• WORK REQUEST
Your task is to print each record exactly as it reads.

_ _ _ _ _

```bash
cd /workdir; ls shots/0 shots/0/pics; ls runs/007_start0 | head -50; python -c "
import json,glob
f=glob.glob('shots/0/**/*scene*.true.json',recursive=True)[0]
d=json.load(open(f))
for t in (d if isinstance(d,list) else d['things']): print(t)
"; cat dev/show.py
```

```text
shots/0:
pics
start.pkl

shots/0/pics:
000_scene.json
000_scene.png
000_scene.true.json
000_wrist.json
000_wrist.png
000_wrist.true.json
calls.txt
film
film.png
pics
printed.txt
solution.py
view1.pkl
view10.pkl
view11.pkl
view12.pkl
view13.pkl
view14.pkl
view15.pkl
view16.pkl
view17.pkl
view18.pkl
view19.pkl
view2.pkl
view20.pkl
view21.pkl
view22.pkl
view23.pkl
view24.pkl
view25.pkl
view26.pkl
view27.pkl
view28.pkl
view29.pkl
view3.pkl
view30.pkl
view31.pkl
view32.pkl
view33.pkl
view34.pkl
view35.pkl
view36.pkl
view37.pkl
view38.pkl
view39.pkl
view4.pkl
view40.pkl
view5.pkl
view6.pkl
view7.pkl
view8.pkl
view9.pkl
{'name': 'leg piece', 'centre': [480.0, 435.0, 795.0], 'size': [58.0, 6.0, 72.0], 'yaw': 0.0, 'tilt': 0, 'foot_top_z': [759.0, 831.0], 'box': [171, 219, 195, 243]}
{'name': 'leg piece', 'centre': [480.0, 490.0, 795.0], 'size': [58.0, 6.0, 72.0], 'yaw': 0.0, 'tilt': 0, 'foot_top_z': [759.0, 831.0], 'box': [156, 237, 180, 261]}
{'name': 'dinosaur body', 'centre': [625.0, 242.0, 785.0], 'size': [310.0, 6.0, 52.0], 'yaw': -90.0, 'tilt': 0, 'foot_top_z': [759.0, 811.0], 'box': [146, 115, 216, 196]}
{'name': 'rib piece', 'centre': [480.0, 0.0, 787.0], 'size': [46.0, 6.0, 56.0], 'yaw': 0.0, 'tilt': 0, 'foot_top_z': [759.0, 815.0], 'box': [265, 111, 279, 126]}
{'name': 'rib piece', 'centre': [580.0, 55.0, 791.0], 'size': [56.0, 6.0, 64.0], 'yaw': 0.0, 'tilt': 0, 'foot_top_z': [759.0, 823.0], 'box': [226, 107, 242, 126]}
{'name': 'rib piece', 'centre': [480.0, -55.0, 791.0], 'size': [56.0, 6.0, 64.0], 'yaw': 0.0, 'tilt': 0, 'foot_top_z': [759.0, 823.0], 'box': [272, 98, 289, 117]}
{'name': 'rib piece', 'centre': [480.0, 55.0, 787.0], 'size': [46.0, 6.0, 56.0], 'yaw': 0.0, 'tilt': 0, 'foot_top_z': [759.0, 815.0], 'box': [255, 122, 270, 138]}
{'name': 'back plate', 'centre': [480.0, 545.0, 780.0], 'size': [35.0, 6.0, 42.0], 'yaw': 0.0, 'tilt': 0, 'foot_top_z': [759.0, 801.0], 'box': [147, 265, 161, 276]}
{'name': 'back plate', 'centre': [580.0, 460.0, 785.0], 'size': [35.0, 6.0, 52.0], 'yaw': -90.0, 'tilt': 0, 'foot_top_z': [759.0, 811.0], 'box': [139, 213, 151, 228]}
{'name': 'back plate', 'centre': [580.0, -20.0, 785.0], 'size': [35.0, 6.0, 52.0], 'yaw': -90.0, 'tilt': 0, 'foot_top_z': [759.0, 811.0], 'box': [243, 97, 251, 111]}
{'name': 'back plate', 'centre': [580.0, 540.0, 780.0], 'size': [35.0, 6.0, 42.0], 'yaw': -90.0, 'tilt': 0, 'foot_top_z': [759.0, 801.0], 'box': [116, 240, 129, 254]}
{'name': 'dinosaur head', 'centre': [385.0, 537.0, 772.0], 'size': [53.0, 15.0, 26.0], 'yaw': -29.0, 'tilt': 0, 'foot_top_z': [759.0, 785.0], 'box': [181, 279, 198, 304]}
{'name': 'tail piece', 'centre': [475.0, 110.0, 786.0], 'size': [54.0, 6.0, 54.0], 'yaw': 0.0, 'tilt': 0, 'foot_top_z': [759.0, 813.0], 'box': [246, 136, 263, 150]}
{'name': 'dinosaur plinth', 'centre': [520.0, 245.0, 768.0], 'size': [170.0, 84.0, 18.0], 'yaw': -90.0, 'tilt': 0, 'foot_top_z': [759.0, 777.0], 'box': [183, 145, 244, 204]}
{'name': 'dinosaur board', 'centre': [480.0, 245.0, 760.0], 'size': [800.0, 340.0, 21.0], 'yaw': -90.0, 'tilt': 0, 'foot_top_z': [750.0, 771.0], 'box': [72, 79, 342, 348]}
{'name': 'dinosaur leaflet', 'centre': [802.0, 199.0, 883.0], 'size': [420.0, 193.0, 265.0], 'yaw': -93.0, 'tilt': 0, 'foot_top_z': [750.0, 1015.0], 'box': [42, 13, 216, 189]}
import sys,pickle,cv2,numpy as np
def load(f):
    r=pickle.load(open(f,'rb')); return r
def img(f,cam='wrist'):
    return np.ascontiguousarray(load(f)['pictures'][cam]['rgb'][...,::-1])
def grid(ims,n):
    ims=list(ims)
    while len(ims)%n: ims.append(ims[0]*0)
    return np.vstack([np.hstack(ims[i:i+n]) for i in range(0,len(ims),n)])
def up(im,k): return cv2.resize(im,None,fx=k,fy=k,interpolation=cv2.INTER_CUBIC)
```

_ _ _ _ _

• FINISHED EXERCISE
```bash
cd /workdir; ls shots/0 shots/0/pics; ls runs/007_start0 | head -50; python -c "
import json,glob
f=glob.glob('shots/0/**/*scene*.true.json',recursive=True)[0]
d=json.load(open(f))
for t in (d if isinstance(d,list) else d['things']): print(t)
"; cat dev/show.py
```

```text
shots/0:
pics
start.pkl

shots/0/pics:
000_scene.json
000_scene.png
000_scene.true.json
000_wrist.json
000_wrist.png
000_wrist.true.json
calls.txt
film
film.png
pics
printed.txt
solution.py
view1.pkl
view10.pkl
view11.pkl
view12.pkl
view13.pkl
view14.pkl
view15.pkl
view16.pkl
view17.pkl
view18.pkl
view19.pkl
view2.pkl
view20.pkl
view21.pkl
view22.pkl
view23.pkl
view24.pkl
view25.pkl
view26.pkl
view27.pkl
view28.pkl
view29.pkl
view3.pkl
view30.pkl
view31.pkl
view32.pkl
view33.pkl
view34.pkl
view35.pkl
view36.pkl
view37.pkl
view38.pkl
view39.pkl
view4.pkl
view40.pkl
view5.pkl
view6.pkl
view7.pkl
view8.pkl
view9.pkl
{'name': 'leg piece', 'centre': [480.0, 435.0, 795.0], 'size': [58.0, 6.0, 72.0], 'yaw': 0.0, 'tilt': 0, 'foot_top_z': [759.0, 831.0], 'box': [171, 219, 195, 243]}
{'name': 'leg piece', 'centre': [480.0, 490.0, 795.0], 'size': [58.0, 6.0, 72.0], 'yaw': 0.0, 'tilt': 0, 'foot_top_z': [759.0, 831.0], 'box': [156, 237, 180, 261]}
{'name': 'dinosaur body', 'centre': [625.0, 242.0, 785.0], 'size': [310.0, 6.0, 52.0], 'yaw': -90.0, 'tilt': 0, 'foot_top_z': [759.0, 811.0], 'box': [146, 115, 216, 196]}
{'name': 'rib piece', 'centre': [480.0, 0.0, 787.0], 'size': [46.0, 6.0, 56.0], 'yaw': 0.0, 'tilt': 0, 'foot_top_z': [759.0, 815.0], 'box': [265, 111, 279, 126]}
{'name': 'rib piece', 'centre': [580.0, 55.0, 791.0], 'size': [56.0, 6.0, 64.0], 'yaw': 0.0, 'tilt': 0, 'foot_top_z': [759.0, 823.0], 'box': [226, 107, 242, 126]}
{'name': 'rib piece', 'centre': [480.0, -55.0, 791.0], 'size': [56.0, 6.0, 64.0], 'yaw': 0.0, 'tilt': 0, 'foot_top_z': [759.0, 823.0], 'box': [272, 98, 289, 117]}
{'name': 'rib piece', 'centre': [480.0, 55.0, 787.0], 'size': [46.0, 6.0, 56.0], 'yaw': 0.0, 'tilt': 0, 'foot_top_z': [759.0, 815.0], 'box': [255, 122, 270, 138]}
{'name': 'back plate', 'centre': [480.0, 545.0, 780.0], 'size': [35.0, 6.0, 42.0], 'yaw': 0.0, 'tilt': 0, 'foot_top_z': [759.0, 801.0], 'box': [147, 265, 161, 276]}
{'name': 'back plate', 'centre': [580.0, 460.0, 785.0], 'size': [35.0, 6.0, 52.0], 'yaw': -90.0, 'tilt': 0, 'foot_top_z': [759.0, 811.0], 'box': [139, 213, 151, 228]}
{'name': 'back plate', 'centre': [580.0, -20.0, 785.0], 'size': [35.0, 6.0, 52.0], 'yaw': -90.0, 'tilt': 0, 'foot_top_z': [759.0, 811.0], 'box': [243, 97, 251, 111]}
{'name': 'back plate', 'centre': [580.0, 540.0, 780.0], 'size': [35.0, 6.0, 42.0], 'yaw': -90.0, 'tilt': 0, 'foot_top_z': [759.0, 801.0], 'box': [116, 240, 129, 254]}
{'name': 'dinosaur head', 'centre': [385.0, 537.0, 772.0], 'size': [53.0, 15.0, 26.0], 'yaw': -29.0, 'tilt': 0, 'foot_top_z': [759.0, 785.0], 'box': [181, 279, 198, 304]}
{'name': 'tail piece', 'centre': [475.0, 110.0, 786.0], 'size': [54.0, 6.0, 54.0], 'yaw': 0.0, 'tilt': 0, 'foot_top_z': [759.0, 813.0], 'box': [246, 136, 263, 150]}
{'name': 'dinosaur plinth', 'centre': [520.0, 245.0, 768.0], 'size': [170.0, 84.0, 18.0], 'yaw': -90.0, 'tilt': 0, 'foot_top_z': [759.0, 777.0], 'box': [183, 145, 244, 204]}
{'name': 'dinosaur board', 'centre': [480.0, 245.0, 760.0], 'size': [800.0, 340.0, 21.0], 'yaw': -90.0, 'tilt': 0, 'foot_top_z': [750.0, 771.0], 'box': [72, 79, 342, 348]}
{'name': 'dinosaur leaflet', 'centre': [802.0, 199.0, 883.0], 'size': [420.0, 193.0, 265.0], 'yaw': -93.0, 'tilt': 0, 'foot_top_z': [750.0, 1015.0], 'box': [42, 13, 216, 189]}
import sys,pickle,cv2,numpy as np
def load(f):
    r=pickle.load(open(f,'rb')); return r
def img(f,cam='wrist'):
    return np.ascontiguousarray(load(f)['pictures'][cam]['rgb'][...,::-1])
def grid(ims,n):
    ims=list(ims)
    while len(ims)%n: ims.append(ims[0]*0)
    return np.vstack([np.hstack(ims[i:i+n]) for i in range(0,len(ims),n)])
def up(im,k): return cv2.resize(im,None,fx=k,fy=k,interpolation=cv2.INTER_CUBIC)
```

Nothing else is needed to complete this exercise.